Cost notes for Indian devs

Use USD as the billing source of truth and convert to INR only for budgeting. Exchange rates, card markup, GST treatment, and invoice handling can change. At 1 USD = 83.5 INR, the Workers Paid plan minimum of 5 USD is about 418 INR per month.

The important current limits are these:

Item Free plan Paid plan
Worker requests 100,000 per day 10 million per month included, then usage billing
Worker CPU 10 ms per invocation 30 million CPU ms per month included
D1 rows read 5 million per day 25 billion per month included
D1 rows written 100,000 per day 50 million per month included
D1 storage 5 GB total 5 GB included, then per-GB billing
R2 storage 10 GB-month included per-GB storage after included usage
R2 egress no egress bandwidth charge no egress bandwidth charge

Do not compare Workers to AWS Lambda only on request count.
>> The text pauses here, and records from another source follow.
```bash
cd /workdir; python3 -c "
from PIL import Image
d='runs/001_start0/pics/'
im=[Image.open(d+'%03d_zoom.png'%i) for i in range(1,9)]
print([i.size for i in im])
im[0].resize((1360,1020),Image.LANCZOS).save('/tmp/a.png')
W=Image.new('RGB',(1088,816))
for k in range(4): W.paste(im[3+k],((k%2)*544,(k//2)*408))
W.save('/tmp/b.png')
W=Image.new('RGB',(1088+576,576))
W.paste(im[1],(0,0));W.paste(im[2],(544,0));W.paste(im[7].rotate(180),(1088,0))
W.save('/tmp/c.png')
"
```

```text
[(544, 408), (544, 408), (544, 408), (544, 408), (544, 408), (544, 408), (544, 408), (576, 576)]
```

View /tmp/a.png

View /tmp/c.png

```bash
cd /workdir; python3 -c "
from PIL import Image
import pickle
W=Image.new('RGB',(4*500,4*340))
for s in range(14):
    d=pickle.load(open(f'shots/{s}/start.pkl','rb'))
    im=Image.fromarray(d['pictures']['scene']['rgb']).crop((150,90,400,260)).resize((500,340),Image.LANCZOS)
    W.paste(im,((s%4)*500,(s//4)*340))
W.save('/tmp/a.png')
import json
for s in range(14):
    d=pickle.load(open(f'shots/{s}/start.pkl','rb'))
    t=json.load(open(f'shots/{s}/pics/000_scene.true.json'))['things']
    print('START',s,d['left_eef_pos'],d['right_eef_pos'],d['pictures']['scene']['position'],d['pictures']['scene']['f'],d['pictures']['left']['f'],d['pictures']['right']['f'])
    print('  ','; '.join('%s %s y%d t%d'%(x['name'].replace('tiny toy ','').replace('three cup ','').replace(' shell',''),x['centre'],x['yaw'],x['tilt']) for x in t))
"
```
A real comparison includes database reads, object operations, logs, CPU time, static asset behavior, and whether your origin is still in another cloud. For small CRUD APIs, Workers plus D1 plus R2 can stay cheap. For CPU-heavy image processing, large dependency bundles, or long background jobs, the fit is weaker.

Production checklist

Before sending real traffic:

  • Pin wrangler in devDependencies, and update it through pull requests.
  • Keep compatibility_date current, but bump it intentionally.
  • Use npx wrangler secret put JWT_SECRET for secrets.
  • Run npx wrangler tail during launch to catch runtime errors.
  • Check compressed Worker size with npx wrangler deploy --dry-run --outdir bundled.
  • Remember that compressed Worker size limits differ by plan: 3 MB on Free and 10 MB on Paid.
  • Move large static files, model files, and generated assets to R2 or Workers Static Assets.
  • Add indexes to D1 tables before traffic teaches you what full scans cost.

Quick takeaways

  • Use local [email protected], not an unpinned global install.
  • Start with npm create cloudflare@latest, then use npx wrangler dev and npx wrangler deploy.
  • D1 is strong for compact SQLite-backed app data, but you still need indexes and migration discipline.
  • R2 removes egress bandwidth charges, while storage and operation charges still matter.
  • Treat INR costs and India latency numbers as measurements to verify, not constants to copy.